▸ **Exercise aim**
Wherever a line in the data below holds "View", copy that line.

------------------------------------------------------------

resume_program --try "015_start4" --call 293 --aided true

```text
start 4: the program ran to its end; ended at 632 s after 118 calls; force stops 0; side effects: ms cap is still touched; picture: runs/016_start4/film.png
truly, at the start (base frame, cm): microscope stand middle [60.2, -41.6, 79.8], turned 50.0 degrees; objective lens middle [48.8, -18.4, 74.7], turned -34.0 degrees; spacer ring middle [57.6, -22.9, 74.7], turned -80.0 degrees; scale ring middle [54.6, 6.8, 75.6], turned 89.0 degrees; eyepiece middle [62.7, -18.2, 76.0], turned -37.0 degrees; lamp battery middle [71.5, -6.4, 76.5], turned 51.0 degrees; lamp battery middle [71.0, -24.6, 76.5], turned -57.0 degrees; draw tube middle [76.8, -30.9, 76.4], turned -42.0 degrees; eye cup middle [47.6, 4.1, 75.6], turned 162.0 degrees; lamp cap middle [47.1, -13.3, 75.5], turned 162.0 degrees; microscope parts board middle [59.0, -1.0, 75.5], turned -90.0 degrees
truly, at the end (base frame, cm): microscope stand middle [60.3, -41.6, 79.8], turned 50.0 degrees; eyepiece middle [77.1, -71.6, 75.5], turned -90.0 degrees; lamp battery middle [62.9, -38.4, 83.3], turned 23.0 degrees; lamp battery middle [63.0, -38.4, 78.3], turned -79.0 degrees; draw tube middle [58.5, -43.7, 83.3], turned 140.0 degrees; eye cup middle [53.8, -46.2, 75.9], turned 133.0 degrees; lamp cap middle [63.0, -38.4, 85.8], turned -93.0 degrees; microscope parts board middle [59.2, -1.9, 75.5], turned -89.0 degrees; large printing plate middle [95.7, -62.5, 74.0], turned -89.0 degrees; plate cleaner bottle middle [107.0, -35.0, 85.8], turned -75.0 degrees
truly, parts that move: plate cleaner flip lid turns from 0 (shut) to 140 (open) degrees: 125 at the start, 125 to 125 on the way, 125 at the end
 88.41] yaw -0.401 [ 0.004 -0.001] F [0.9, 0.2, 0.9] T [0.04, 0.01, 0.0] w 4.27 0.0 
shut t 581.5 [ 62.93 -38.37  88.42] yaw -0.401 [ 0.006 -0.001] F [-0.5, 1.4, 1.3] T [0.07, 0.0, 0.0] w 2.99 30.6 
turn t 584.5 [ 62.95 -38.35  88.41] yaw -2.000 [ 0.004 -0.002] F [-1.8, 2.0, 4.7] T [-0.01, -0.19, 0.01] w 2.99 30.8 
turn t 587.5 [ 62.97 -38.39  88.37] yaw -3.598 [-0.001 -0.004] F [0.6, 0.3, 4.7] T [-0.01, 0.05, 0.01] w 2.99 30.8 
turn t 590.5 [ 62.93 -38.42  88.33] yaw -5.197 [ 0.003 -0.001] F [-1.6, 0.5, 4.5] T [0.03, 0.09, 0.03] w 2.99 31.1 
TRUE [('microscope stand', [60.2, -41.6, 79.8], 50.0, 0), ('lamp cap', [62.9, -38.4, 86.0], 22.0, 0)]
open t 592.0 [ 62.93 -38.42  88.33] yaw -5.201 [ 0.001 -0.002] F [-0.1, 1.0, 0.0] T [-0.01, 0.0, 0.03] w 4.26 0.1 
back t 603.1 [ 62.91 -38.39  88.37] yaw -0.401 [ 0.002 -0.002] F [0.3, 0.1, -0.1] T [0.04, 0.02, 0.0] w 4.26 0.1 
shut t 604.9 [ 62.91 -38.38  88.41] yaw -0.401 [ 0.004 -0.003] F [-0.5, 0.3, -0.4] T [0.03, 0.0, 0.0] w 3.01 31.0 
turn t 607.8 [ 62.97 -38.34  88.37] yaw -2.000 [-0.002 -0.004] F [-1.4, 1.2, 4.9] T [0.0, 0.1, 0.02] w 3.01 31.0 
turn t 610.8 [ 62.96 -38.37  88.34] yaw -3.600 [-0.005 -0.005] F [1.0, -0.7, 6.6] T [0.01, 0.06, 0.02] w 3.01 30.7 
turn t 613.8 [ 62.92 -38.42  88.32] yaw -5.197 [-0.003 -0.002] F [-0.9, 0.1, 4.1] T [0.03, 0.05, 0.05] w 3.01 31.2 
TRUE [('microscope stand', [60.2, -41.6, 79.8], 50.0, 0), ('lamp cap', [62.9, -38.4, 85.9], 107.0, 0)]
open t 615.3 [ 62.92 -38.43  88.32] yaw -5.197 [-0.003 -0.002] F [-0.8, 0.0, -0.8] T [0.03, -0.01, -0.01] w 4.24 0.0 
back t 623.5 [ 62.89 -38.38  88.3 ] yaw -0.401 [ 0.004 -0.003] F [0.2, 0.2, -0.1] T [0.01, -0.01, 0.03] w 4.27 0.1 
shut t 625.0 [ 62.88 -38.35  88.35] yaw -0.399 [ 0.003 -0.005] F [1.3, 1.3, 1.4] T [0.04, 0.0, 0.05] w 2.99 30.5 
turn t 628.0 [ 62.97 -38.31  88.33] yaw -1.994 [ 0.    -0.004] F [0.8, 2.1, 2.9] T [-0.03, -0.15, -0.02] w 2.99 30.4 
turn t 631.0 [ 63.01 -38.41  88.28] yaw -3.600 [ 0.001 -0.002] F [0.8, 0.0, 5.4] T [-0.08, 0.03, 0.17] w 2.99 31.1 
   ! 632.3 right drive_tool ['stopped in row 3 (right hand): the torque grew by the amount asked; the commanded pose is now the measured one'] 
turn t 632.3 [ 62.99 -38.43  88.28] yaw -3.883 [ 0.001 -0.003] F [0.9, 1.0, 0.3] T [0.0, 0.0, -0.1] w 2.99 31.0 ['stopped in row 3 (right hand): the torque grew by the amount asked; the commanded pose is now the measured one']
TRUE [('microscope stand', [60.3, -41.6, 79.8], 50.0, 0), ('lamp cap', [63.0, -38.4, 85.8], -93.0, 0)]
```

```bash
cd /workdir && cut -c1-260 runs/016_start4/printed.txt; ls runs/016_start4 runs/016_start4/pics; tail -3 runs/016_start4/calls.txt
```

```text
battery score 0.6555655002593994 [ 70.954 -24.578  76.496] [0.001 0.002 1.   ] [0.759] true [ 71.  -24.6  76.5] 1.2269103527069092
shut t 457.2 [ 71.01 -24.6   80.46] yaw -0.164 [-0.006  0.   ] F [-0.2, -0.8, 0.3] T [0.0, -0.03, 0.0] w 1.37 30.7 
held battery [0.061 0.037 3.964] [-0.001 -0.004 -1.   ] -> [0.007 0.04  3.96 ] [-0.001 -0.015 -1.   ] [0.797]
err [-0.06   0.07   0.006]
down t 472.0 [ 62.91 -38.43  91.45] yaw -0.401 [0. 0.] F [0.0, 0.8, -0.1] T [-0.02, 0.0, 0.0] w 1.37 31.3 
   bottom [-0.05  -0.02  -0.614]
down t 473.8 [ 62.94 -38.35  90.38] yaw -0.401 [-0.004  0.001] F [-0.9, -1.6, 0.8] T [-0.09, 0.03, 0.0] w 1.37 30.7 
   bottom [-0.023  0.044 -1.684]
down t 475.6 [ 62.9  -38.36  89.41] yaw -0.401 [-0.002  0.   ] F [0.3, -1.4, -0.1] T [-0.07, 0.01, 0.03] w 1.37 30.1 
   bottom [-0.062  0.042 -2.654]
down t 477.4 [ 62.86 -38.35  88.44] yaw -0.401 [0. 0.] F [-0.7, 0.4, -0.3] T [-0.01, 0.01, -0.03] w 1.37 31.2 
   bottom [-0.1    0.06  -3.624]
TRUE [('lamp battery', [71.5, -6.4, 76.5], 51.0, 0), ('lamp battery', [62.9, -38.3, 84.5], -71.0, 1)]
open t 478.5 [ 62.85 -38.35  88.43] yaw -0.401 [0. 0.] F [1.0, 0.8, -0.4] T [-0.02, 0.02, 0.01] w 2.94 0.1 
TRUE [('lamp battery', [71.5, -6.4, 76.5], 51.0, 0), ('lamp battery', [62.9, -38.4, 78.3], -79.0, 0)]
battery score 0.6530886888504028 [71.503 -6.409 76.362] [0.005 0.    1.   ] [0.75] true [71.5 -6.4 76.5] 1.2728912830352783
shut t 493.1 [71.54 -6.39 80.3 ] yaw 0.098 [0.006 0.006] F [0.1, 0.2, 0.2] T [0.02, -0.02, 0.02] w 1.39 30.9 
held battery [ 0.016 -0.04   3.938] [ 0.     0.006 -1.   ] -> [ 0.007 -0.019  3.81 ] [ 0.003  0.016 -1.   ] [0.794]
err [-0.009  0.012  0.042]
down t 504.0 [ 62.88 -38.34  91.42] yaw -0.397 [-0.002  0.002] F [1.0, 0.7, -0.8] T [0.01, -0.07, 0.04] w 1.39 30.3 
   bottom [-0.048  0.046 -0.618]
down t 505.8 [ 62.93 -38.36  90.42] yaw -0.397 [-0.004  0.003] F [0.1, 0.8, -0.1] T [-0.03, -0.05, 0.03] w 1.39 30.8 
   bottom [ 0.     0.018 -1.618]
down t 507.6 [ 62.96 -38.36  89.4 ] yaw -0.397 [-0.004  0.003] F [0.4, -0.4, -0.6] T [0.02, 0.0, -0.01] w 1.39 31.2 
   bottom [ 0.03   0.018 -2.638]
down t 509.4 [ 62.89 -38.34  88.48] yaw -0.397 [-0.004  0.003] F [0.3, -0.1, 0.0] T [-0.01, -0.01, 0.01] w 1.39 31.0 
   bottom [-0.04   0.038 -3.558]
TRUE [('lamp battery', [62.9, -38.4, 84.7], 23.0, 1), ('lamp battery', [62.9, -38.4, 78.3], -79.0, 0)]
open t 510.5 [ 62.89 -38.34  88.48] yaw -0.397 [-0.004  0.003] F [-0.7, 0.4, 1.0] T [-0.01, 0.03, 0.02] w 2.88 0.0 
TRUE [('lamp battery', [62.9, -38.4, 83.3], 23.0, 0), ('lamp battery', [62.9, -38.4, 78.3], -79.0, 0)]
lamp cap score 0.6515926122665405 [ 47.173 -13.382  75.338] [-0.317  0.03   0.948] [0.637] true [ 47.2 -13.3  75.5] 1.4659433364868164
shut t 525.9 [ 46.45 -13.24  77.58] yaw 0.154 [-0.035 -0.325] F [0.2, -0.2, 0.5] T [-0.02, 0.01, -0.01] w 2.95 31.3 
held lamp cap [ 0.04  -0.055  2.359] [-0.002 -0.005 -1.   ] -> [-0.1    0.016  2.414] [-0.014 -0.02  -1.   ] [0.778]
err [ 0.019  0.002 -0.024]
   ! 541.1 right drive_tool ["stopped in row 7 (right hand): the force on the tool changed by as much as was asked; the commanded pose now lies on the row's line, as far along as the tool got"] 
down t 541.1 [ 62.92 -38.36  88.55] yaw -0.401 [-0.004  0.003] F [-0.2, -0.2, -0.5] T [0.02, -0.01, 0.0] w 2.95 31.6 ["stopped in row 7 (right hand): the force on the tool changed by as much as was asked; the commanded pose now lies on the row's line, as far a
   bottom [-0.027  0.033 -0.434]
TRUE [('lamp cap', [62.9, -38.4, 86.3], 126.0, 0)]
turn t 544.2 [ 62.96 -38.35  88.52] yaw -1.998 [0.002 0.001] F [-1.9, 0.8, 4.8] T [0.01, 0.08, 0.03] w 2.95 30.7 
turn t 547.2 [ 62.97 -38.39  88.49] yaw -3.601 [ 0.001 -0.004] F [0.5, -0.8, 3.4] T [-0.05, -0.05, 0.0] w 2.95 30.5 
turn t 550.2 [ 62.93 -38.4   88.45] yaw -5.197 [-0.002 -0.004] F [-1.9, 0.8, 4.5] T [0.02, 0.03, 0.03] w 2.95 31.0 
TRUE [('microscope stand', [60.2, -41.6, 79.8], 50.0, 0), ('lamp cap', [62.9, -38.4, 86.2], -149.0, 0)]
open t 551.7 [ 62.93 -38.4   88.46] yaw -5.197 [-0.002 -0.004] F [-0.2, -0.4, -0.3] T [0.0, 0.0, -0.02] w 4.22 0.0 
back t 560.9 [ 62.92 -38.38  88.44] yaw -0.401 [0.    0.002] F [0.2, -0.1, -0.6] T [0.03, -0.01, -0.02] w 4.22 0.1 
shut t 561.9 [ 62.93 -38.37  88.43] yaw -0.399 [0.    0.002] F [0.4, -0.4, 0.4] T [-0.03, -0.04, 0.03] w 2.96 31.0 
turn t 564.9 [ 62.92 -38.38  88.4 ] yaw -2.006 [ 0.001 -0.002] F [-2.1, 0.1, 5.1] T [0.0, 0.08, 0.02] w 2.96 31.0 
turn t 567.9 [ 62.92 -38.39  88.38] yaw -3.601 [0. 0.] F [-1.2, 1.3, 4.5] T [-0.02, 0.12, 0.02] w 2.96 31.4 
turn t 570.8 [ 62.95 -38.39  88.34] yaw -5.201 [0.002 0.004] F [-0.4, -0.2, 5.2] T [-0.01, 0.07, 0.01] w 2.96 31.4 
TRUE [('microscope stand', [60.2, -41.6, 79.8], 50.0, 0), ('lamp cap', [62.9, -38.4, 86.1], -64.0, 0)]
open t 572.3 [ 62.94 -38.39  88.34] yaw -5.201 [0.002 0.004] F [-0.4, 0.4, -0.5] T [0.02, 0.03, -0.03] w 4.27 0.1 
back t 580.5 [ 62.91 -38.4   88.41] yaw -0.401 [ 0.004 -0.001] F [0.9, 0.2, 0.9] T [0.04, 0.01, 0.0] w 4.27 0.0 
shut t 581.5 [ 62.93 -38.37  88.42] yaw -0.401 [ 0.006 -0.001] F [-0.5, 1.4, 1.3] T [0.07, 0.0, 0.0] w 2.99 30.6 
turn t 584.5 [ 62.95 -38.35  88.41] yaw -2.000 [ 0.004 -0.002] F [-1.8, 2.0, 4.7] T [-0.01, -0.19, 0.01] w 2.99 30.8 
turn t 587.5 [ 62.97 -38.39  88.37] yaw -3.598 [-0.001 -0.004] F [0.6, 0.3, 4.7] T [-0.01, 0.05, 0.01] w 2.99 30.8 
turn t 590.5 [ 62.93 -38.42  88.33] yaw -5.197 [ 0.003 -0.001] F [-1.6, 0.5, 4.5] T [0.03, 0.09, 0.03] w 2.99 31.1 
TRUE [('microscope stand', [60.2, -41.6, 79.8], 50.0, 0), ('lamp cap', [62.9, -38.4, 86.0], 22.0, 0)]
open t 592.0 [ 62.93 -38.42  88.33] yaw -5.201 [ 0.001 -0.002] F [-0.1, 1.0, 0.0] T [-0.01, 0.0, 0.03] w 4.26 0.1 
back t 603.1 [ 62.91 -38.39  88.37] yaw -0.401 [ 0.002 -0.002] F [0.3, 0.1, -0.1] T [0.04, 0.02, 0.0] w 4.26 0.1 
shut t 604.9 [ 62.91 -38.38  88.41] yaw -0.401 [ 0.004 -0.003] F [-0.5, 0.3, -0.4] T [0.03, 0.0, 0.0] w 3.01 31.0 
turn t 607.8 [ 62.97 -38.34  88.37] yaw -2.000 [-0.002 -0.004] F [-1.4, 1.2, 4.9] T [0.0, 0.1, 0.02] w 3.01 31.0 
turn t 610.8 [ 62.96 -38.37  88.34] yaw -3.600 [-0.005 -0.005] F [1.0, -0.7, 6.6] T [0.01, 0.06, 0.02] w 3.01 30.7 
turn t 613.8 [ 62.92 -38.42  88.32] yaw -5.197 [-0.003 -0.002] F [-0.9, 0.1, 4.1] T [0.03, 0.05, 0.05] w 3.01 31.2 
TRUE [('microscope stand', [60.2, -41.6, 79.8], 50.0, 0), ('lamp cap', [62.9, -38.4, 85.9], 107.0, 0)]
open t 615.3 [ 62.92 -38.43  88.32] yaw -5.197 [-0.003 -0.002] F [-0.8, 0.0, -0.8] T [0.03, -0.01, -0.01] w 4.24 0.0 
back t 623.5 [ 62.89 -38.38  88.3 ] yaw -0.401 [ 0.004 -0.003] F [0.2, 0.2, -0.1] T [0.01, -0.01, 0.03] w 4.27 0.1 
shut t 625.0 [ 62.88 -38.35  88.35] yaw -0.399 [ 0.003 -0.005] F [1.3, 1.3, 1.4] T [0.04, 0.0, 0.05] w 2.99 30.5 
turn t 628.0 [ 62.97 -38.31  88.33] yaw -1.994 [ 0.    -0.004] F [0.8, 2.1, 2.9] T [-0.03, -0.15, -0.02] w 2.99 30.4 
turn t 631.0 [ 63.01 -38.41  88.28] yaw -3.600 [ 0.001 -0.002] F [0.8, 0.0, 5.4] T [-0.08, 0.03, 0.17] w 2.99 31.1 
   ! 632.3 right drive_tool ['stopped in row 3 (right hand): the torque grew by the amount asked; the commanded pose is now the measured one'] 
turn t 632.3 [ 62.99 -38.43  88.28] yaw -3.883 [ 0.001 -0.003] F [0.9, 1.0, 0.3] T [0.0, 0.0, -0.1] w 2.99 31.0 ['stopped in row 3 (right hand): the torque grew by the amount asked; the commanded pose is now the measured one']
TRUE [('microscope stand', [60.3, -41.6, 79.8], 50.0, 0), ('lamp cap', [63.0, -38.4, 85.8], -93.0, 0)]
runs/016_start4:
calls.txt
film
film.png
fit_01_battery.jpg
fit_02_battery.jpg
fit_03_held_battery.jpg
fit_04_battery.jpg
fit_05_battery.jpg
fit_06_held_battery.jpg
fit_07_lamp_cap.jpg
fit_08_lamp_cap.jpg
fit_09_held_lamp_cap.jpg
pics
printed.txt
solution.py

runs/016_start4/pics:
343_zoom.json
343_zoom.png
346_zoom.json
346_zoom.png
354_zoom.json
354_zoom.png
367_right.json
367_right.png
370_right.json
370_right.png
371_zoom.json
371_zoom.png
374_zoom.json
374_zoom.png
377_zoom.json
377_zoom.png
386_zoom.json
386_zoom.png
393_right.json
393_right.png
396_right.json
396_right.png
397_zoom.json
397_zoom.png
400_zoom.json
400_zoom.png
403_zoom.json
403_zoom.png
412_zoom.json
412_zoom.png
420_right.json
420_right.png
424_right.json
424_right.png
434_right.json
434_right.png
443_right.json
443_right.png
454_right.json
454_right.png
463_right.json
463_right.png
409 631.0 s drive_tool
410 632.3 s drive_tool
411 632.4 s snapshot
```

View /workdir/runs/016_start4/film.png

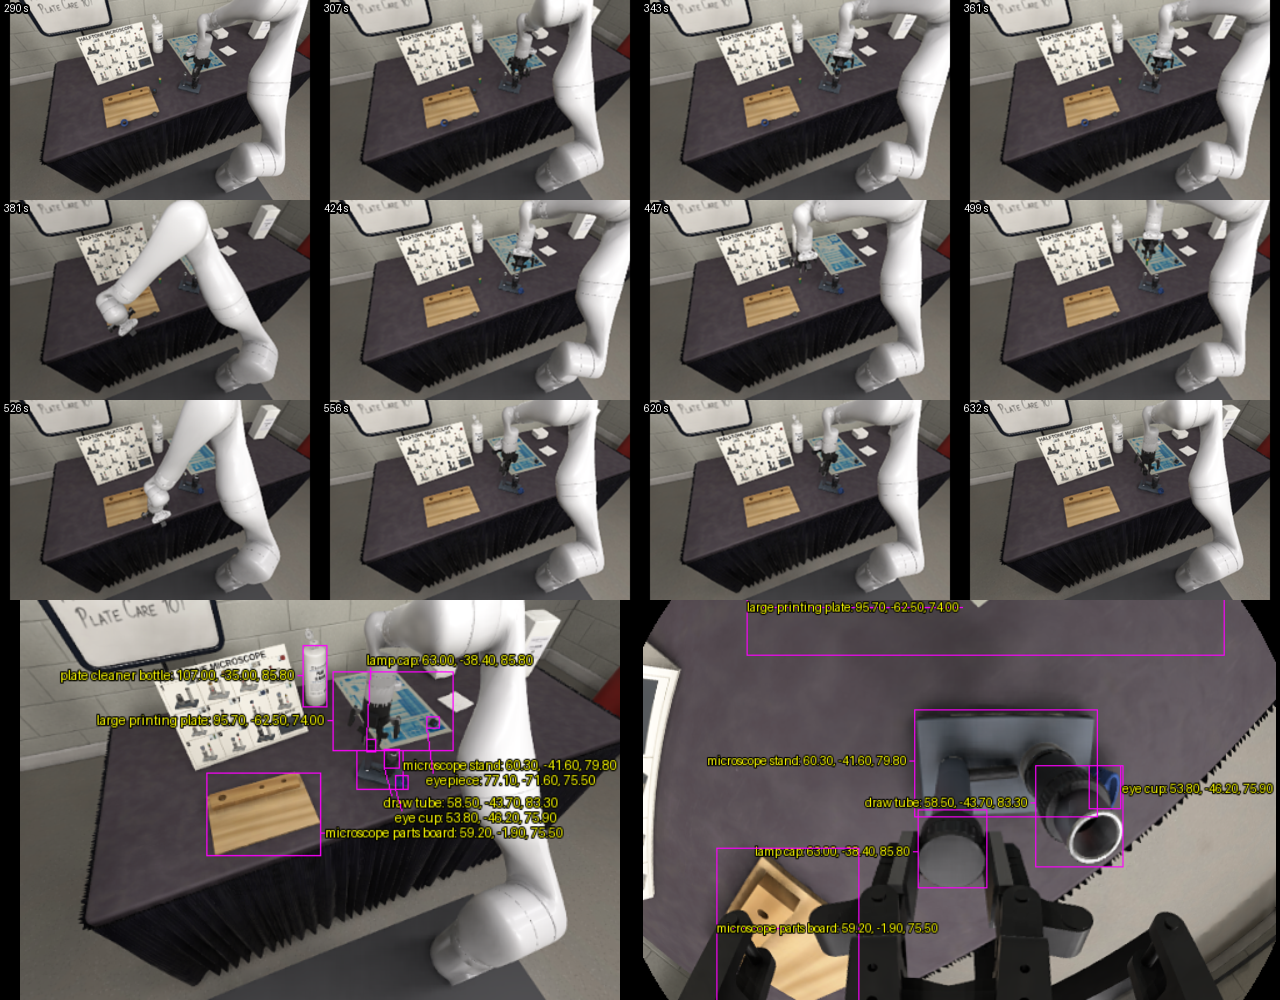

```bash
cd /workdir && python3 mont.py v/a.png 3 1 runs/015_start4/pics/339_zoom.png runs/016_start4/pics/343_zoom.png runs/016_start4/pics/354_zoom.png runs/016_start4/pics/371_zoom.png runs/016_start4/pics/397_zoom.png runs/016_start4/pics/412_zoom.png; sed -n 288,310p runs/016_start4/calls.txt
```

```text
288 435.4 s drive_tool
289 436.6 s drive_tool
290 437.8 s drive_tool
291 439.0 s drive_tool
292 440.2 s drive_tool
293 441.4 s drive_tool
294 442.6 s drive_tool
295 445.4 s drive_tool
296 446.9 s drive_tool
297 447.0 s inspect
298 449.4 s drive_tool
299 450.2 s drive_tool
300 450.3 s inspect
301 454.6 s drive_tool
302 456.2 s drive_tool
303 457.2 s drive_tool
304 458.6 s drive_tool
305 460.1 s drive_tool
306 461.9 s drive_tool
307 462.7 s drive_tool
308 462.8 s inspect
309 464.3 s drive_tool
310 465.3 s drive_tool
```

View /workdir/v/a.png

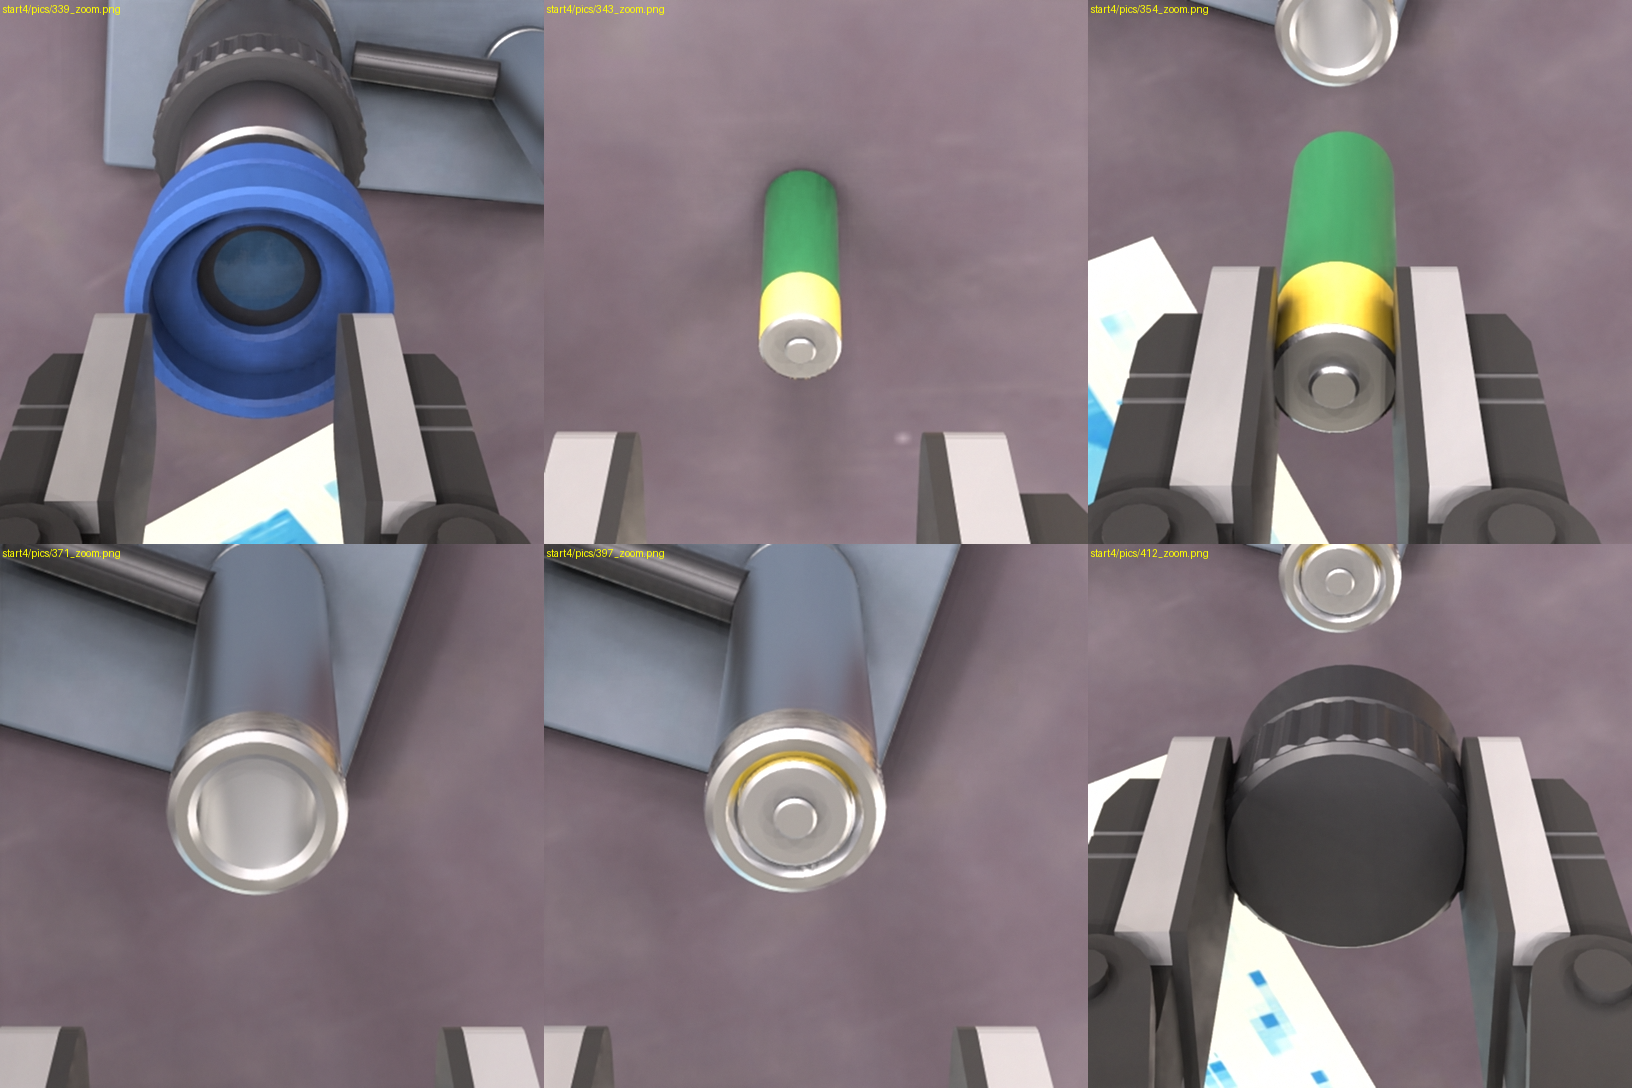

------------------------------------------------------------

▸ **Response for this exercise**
View /workdir/runs/016_start4/film.png
View /workdir/v/a.png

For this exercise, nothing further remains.